Hay personas que en la historia y en la vida dicen lo que creen, expresan lo que viven y llaman la atención a quien anda mal. En otras palabras: le dice al pan pan y al vino vino. Juan Bautista hablaba claro y directo.

La fe exige conversión y la conversión no es cosa de buenos deseos solamente, ni es solo cuestión de palabras bonitas. La conversión supone un cambio en las formas de ver la vida y conlleva una nueva manera de vivir y actuar. Nos hace tornar actitudes nuevas ante la vida y la convivencia.

Juan el Bautista responde con toda claridad a la gente que le pregunta lo que deben hacer. Dejen de mirarse solo a sí mismos y de vivir como si solo existiéramos nosotros, encerrados en el muro de vuestro yo. Abran los ojos y se darán cuenta que en el mundo hay “otros” y muchos de esos otros no tienen casita donde vivir, ni tienen un pedazo de pan para llevarse a la boca, ni tienen ropa para cubrir su cuerpo. Compartan, sean solidarios. Quien no es solidario, no sabe convivir.

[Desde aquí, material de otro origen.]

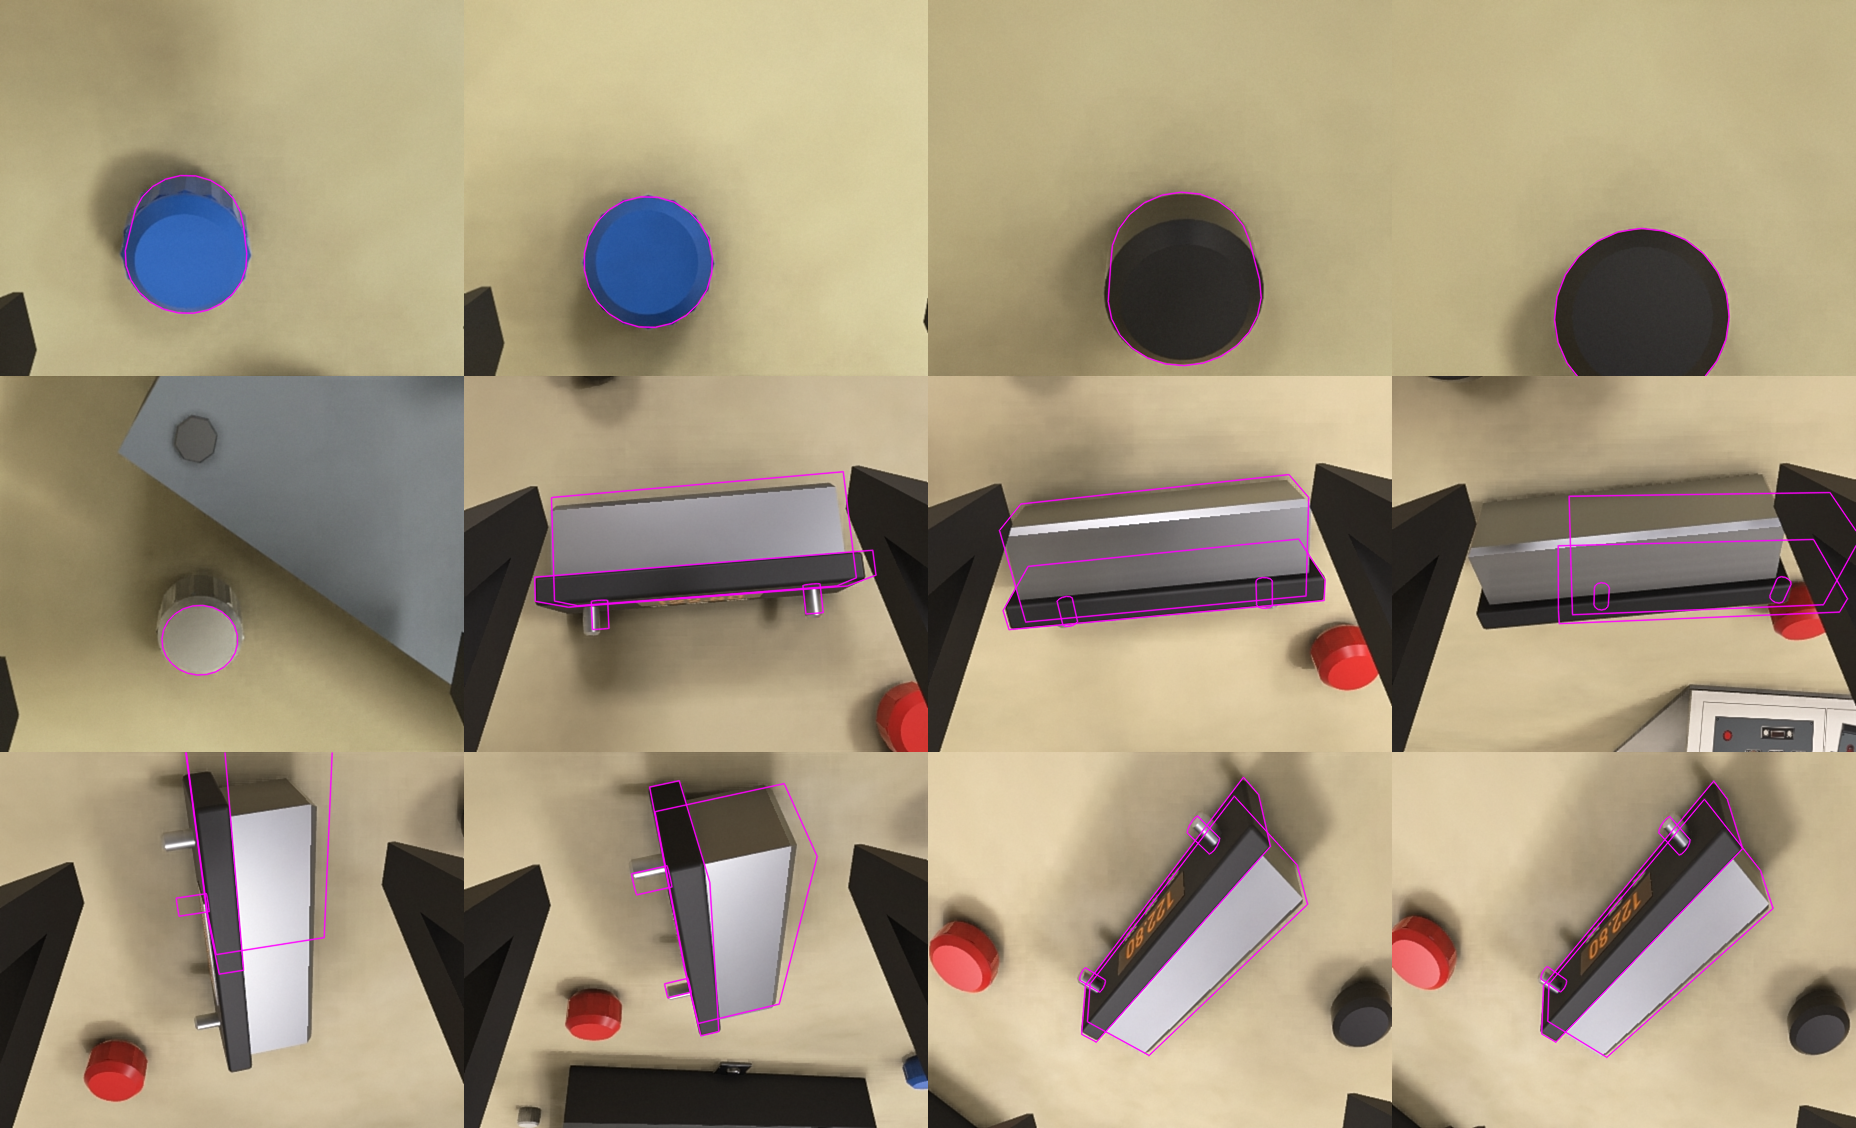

Por eso a los empleados públicos que le preguntaron: “Y nosotros ¿qué tenemos que hacer?” (Lc. 3, 12.)

También les habló muy claro Juan el Bautista: “Dejen de ser corruptos. No exploten a la gente. No cobren más de lo que está establecido (Lc. 3, 13)”.

Con esa misma claridad Juan les habla a los policías y a los soldados (Lc. 3, 14): “No abusen de su autoridad. No sean violentos. Vayan siempre con la justicia y la verdad por delante”. Esto es convertirse: empezar a mirar la vida con ojos distintos. Empezar a ser responsables cada uno en su sitio, en la misión y en el trabajo que tienen. Estamos invitados a servir no a servirnos de los demás, invitados a ser justos no a caer en la corrupción, invitados a ser honrados no a ser ladrones, invitados a ser fieles no a vivir en la infidelidad. Hablar de conversión es hablar de cambios concretos en la vida y cambiar en la vida exigirá un cambio en la convivencia tanto familiar como social y en sus mismas estructuras.

En una de las criptas de la Abadía de Westminster, ante la tumba de un obispo, se encontraron las siguientes palabras: “Cuando era joven y libre, y mi imaginación no tenía límites, soñaba en cambiar el mundo. Cuando me volví más viejo y sabio, descubrí que el mundo no cambiaría así porque sí. Entonces acorté mis anhelos y decidí cambiar solo a mi país. Pero esto también me pareció después un sueño imposible. Cuando entré en el ocaso de mi vida, en un último y desesperado intento decidí cambiar solo mi familia; pero tampoco cambiaba así porque sí. Ahora, cuando me encuentro en el lecho de la muerte, pienso: si hubiera podido cambiarme primero a mí, por ejemplo, habría cambiado mi familia; por su inspiración y valor hubiera podido cambiar a mi país y a lo mejor, hubiera podido cambiar el mundo”. Ciertamente lo mejor es enemigo de lo bueno. Algunas veces los sueños nos evaden la dura realidad. Por eso Juan, ante la pregunta “¿qué tenemos que hacer?”, no se anda por las ramas: si no cambiamos nosotros, ni nuestra familia, ni nuestro país, nuestro mundo tampoco cambiará.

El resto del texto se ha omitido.